Lepape-info : Avez-vous parlé avec Jean-François Pontier (manager du hors stade) et Philippe Rémond (ambassadeur du marathon auprès de la FFA) ? Votre participation aux championnats d’Europe vous semble-t-elle acquise (voir les critères ci-contre) ?

B. M. : Je ne suis évidemment pas sûr à 100% qu’on me fasse confiance. Mais bon, j’ai fait un chrono l’an dernier (2h12mn00s à Paris, premier Français, ndlr), il y a eu Moscou derrière (les championnats du monde où il a terminé 28ème en 2h19, ndlr). Je discute souvent avec Jean-François, on se connaît depuis longtemps, il m’accompagne dans ma préparation. Philippe, je ne l’ai pas encore vu, mais on se croisera bientôt je pense. Dans ma tête, ma participation est assez claire, mais il faut aussi prouver sa forme. D’où l’importance d’être là au printemps.

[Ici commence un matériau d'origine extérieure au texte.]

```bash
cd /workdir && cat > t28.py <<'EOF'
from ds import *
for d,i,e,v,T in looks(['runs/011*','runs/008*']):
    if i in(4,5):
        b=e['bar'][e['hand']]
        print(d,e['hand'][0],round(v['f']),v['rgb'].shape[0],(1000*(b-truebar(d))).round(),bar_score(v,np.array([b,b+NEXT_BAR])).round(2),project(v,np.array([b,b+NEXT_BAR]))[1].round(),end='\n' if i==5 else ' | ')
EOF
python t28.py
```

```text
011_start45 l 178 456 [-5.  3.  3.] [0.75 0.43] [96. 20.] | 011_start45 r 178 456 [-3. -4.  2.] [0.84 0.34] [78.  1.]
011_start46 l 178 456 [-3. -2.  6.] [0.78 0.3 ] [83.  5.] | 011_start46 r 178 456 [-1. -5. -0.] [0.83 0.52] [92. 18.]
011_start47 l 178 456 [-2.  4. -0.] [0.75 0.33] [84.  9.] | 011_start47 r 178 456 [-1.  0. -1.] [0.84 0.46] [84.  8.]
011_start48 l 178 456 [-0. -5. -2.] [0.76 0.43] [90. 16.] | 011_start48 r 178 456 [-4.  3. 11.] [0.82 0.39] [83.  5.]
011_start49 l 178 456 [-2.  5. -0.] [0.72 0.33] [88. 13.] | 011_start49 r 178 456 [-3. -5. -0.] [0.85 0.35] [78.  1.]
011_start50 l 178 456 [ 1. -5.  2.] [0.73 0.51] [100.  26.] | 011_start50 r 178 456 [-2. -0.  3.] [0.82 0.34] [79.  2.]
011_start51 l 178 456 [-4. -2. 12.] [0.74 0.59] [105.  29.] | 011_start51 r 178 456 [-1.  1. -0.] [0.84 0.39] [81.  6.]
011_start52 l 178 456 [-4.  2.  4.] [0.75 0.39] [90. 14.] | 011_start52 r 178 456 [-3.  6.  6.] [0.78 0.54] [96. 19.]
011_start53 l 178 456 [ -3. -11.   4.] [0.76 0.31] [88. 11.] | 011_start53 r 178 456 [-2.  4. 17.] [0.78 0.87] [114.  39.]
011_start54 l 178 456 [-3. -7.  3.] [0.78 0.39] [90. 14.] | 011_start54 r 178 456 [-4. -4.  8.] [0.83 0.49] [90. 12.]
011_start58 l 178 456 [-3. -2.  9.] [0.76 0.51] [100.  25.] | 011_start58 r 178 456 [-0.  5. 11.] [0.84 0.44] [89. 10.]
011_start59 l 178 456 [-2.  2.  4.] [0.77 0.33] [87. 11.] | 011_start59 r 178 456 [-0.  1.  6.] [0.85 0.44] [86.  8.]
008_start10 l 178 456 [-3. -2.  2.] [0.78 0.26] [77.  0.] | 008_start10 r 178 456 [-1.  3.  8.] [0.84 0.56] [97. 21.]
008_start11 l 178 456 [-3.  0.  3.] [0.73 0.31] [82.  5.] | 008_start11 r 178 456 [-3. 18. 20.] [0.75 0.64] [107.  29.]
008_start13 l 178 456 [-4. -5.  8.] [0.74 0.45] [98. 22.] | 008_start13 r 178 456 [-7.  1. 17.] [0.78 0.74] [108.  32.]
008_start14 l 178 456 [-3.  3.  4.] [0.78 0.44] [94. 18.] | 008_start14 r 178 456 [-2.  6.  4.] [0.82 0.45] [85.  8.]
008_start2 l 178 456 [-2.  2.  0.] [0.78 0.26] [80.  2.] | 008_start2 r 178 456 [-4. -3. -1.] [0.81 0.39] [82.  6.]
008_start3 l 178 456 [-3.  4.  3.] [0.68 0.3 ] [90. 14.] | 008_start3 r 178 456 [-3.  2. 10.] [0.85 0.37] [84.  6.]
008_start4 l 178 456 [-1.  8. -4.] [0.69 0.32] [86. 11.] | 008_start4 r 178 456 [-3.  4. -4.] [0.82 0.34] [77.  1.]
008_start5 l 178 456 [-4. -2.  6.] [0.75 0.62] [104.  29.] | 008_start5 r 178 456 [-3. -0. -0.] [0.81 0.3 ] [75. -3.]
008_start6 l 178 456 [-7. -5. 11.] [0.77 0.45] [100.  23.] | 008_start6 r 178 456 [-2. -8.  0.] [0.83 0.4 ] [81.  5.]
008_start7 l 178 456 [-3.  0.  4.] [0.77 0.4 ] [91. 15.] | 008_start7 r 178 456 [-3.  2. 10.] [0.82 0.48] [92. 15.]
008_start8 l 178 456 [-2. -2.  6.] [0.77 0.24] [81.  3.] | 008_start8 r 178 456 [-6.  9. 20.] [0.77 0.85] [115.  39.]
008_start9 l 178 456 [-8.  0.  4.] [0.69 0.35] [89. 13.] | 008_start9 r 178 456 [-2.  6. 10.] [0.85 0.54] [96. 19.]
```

Lepape-info : Quel est votre avis sur la création de ce collectif marathon par la Fédération Française d’Athlétisme ? Le voyez-vous comme une belle opportunité pour vous ? Et qu’en attendez-vous ?

B. M. : Je crois que cela peut créer une émulation. On est chacun dans notre coin, c’est assez typique de l’athlétisme. Les regroupements feront forcément du bien pour progresser. C’est intéressant aussi d’avoir un suivi plus poussé. Ce sera un plus, j’en suis persuadé. Et pour moi, c’est vrai que ça tombe à pic. J’ai fait de bons chronos, et cela peut peut-être me permettre de progresser davantage. Je suis toujours preneur d’un maximum de conseils. Et puis, on va se tirer un peu la bourre.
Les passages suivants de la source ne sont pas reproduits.